I’m not normally the kind of dad who has designs on my children’s career or life choices once they get out on their own. I simply hope to make men out of them and then let God call them into service to the Kingdom. To that end, I am doing whatever I can to raise Godly men(a term I consider to be redundant), and will encourage all of my sons (and both of my daughters) to spend some time at the academy.
The ALERT academy was founded upon the realization that 100 years ago, boys aspired to manhood, not extended adolescence. Our grandfathers, at age 18, could build things, fix things, hunt, fish, skin, trap, and take care of themselves like men. By contrast, it seems today’s high school grads are more likely to be experts at playing HALO or Minecraft, but little else. Americans today spend 25 billion dollars per year on video games – coincidentally the same number of hours spent on facebook annually. ALERT set out to change that by giving men the skills to make them confident, competent and spiritually mature leaders in the real world. Their first responder training makes them especially helpful in any kind of crisis, and well inured to challenging circumstances.
In addition to the one-year course for men, ALERT hosts an annual one-month summer course called “Quest” for boys aged 14-16 who want a taste of what the full ALERT responder course has to offer. Last year my oldest son attended this course, and even in one month’s time, I was impressed at the air of quiet competence he developed while there.
For girls, there is a one-month summer course called STEP, which stands for “Skills Training for Emergency Preparedness.” It teaches a range of similar subjects in a female-only environment.

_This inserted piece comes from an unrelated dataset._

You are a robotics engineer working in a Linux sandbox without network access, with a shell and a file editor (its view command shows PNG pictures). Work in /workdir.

Our sixteen-year-old daughter attended somewhat reluctantly, but afterwards had this to say about the experience:
“At STEP I got more than just survival training and life skills, I learned the importance of teamwork and getting along with a big group of people. Through daily devotionals and sessions, I learned so much about God and how big He really is. I made great friends at STEP and I’m excited to go back for STEP Advanced.”
The cost of the full year course ranges between seven and seventeen thousand dollars for the year, including tuition, room and board. The price depends on the advanced skills the responder chooses to pursue. The course is broken up into three phases, and some attend just for the initial “basic” portion of the year. The men wear uniforms, carry rank, live in barracks and do PT daily while at the training academy, but with the exception of the Law Enforcement track do no training with weapons or hand-to-hand combat. That’s something I’d like to see added if they could find a good instructor. Every stage of the training is based around a solid Biblical curriculum that, by the end of the course, gives each man a grounding in the principles of Godly manhood.
I’ve now visited the ALERT campus several times, and always come away astounded by the men and the program. We have decided as a family to support ALERT with our donations as well as by sending our children there, because we want to see this program succeed, and believe it is worth every penny, and then some.
About a third of those who graduate from ALERT go on to join the military. Another third enter the mission field, and the rest move on to other endeavors. No matter what they choose, however, they will have garnered a tremendous skill set in a positive-pressure environment, and will be ready to face whatever the future holds.
In the Army I learned the maxim, “The more you carry in your head, the less you must carry on your back.” Training my sons in emergency preparedness gives them a great head start on developing a full set of survival skills. And unfortunately, I fear they’ll need it sooner rather than later.